Gibson made three varieties of the Charlie Christian pickup, all distinguished by the polepiece:

1. The first, produced from 1936 until mid-1938, had a plain blade polepiece. The coil was wound to about 2.4 kΩ resistance using AWG 38 enameled wire.
2. The second type, introduced on ES-150s from mid-1938 onward, had a polepiece with a notch cut out below the second (B) string.
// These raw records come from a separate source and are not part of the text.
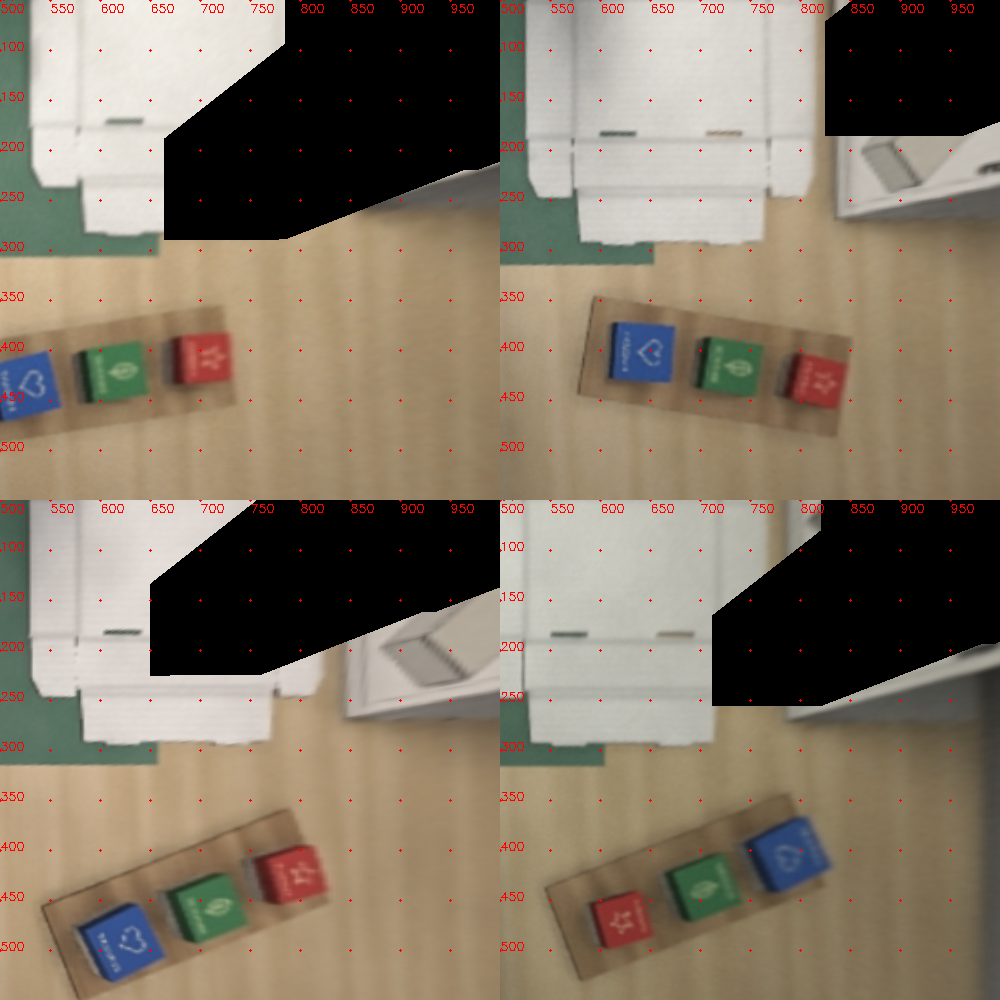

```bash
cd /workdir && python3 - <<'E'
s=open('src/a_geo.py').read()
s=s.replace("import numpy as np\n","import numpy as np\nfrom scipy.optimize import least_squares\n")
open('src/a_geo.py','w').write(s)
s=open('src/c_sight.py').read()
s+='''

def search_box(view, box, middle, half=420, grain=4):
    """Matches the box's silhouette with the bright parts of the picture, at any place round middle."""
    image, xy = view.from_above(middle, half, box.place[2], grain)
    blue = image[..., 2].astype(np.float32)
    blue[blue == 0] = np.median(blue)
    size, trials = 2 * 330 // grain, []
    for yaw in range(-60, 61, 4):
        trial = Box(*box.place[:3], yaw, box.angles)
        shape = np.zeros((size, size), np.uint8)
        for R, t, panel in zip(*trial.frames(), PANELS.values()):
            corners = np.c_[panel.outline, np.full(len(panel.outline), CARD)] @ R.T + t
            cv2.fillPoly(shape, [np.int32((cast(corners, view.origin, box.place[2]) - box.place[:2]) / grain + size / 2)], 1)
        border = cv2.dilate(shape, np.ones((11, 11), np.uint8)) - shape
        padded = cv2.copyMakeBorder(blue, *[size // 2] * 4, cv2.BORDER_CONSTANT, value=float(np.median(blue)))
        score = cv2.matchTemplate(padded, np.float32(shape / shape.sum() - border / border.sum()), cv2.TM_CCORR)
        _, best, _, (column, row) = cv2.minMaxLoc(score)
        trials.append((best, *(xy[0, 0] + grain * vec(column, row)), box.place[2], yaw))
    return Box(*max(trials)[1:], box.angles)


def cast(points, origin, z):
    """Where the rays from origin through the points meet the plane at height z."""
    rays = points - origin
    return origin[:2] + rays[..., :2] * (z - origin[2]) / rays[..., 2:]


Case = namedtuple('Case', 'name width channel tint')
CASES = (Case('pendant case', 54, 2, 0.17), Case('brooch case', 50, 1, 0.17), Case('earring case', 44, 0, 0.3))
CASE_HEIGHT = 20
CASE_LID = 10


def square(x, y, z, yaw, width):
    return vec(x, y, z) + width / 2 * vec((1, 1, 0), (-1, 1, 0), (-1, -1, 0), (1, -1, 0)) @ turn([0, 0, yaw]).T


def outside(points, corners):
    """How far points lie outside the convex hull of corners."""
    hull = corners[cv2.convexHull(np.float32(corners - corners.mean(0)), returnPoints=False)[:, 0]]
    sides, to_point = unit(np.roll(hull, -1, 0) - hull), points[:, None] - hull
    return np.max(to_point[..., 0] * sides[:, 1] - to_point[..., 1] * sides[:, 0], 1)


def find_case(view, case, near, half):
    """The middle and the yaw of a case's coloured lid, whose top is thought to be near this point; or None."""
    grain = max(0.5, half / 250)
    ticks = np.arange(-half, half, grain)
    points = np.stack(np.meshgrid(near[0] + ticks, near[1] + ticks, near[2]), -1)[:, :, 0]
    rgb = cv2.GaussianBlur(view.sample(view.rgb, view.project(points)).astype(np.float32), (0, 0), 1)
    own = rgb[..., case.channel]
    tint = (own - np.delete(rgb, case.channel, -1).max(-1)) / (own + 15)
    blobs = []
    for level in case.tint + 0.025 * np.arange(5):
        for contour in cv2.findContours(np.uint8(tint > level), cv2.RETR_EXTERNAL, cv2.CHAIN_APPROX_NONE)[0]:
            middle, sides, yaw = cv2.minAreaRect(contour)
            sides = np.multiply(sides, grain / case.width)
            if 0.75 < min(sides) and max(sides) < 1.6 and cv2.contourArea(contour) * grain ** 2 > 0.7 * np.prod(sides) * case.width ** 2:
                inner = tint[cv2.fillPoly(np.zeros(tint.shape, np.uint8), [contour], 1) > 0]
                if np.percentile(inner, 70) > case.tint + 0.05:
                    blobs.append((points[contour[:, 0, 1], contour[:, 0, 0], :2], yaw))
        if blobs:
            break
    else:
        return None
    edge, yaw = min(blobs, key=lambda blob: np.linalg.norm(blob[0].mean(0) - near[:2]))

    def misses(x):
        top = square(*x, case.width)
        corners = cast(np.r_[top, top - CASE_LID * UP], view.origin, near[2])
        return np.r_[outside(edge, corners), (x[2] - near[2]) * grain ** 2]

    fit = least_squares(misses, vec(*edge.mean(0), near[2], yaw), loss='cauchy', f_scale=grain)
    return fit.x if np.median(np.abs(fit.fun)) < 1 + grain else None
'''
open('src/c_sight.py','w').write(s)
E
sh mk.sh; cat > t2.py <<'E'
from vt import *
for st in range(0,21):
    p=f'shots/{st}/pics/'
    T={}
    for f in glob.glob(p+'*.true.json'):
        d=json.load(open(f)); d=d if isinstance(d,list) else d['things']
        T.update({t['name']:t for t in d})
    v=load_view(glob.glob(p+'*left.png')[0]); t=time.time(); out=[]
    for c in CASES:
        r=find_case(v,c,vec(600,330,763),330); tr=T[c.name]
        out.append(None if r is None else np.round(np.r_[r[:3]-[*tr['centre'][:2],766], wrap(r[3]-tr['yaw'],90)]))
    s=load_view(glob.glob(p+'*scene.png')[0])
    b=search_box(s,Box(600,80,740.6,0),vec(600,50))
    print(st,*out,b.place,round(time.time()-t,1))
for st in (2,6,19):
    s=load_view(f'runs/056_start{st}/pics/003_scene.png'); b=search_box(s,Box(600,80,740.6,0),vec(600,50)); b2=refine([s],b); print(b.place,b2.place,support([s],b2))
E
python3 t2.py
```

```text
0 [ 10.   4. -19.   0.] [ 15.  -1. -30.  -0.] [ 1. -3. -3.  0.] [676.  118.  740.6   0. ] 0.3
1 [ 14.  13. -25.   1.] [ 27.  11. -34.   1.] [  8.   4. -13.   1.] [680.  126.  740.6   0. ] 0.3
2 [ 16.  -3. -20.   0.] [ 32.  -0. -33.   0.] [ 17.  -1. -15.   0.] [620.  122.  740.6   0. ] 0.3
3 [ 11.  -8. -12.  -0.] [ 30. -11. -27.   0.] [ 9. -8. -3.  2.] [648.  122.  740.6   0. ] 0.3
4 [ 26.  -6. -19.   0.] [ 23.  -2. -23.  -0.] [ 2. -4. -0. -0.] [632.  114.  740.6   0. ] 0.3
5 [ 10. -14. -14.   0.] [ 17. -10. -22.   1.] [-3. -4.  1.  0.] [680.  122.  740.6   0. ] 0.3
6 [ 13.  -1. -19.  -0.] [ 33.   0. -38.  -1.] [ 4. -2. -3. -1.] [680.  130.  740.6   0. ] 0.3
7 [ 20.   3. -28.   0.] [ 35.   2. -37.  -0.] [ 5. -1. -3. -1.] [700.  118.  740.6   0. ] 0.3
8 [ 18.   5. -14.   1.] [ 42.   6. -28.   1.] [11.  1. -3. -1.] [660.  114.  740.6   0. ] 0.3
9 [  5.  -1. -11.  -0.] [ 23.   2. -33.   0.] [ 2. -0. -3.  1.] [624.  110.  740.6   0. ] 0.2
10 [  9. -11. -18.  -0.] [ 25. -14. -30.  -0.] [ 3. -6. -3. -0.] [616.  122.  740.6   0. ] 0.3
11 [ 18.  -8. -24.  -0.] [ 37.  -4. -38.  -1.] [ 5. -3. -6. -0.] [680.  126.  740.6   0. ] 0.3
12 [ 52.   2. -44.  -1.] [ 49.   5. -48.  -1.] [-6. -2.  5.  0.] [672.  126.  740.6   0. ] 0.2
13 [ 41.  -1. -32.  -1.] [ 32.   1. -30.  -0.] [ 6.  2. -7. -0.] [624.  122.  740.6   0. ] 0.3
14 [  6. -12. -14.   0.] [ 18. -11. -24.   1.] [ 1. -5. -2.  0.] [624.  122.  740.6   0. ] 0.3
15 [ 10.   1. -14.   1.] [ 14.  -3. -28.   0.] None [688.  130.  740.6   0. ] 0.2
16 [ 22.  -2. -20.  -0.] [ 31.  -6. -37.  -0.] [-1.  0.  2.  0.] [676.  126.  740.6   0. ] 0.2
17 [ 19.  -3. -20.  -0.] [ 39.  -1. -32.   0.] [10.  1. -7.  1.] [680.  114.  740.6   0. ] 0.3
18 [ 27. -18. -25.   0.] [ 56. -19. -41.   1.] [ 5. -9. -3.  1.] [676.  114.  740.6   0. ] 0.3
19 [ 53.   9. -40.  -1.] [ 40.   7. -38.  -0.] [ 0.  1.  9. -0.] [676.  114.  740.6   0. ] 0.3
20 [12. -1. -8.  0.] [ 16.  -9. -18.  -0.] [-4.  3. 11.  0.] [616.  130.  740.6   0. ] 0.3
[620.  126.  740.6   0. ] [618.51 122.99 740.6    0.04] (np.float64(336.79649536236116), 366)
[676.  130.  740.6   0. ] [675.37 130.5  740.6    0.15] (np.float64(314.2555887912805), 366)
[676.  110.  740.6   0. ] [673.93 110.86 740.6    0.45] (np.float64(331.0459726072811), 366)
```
This modification lowered the B string's volume, which previously sounded louder than the other strings. This pickup's coil was wound with more turns of a finer wire (AWG 42), producing approximately 5.2 kΩ resistance and higher output.
3. The third pickup was available on the Gibson ES-250, beginning in 1939. The blade on this pickup had five notches, one in each string space. This pickup had a more compact internal design, with a cobalt steel slug that was small enough to sit directly under the pickup.

===Sound===
Charlie Christian pickups produce a clear sound because of their narrow string-sensing blade, and a strong signal because of their relatively high coil impedance. Uneven magnetic flux within the steel magnets can cause some distortion in the signal. These pickups are relatively sensitive to electromagnetic hum because of their large surface area and lack of shielding.

In a c. 1990s article discussing the sound and history of the Charlie Christian pickup, vintage guitar dealer Phil Emerson wrote:

"Have you noticed how profound the influence that the old Gibson Charlie Christian bar magnet pickup has had on tone? It is a pickup that is instantly identifiable when heard. Everybody (including me) just goes crazy for that light, but dark, warm but steely, hot but mellow tone. Warm — but clean, punchy — but transparent, it's all the above and more. Isn't it curious that the greatest sounding jazz guitar pickup was developed at the very beginning of electric guitar evolution, and was in existence before 99% of the rest of electric guitars and pickups were even developed!"

Largely due to the influence of Charlie Christian himself, numerous 20th century guitarists performed and recorded using instruments equipped with versions of the Charlie Christian pickup. These include the following: T-Bone Walker, Tiny Grimes, Oscar Moore, Barney Kessel, Alvino Rey, Jimmy Raney, Rene’ Thomas, Jimmy Gourley, Tal Farlow, Tony Mottola, Mary Osborne, Barry Galbraith, Elek Bacsik, Dennis Budimir, Dave Barbour, Eddie Duran, Hank Garland, Kenny Burrell, Louis Stewart.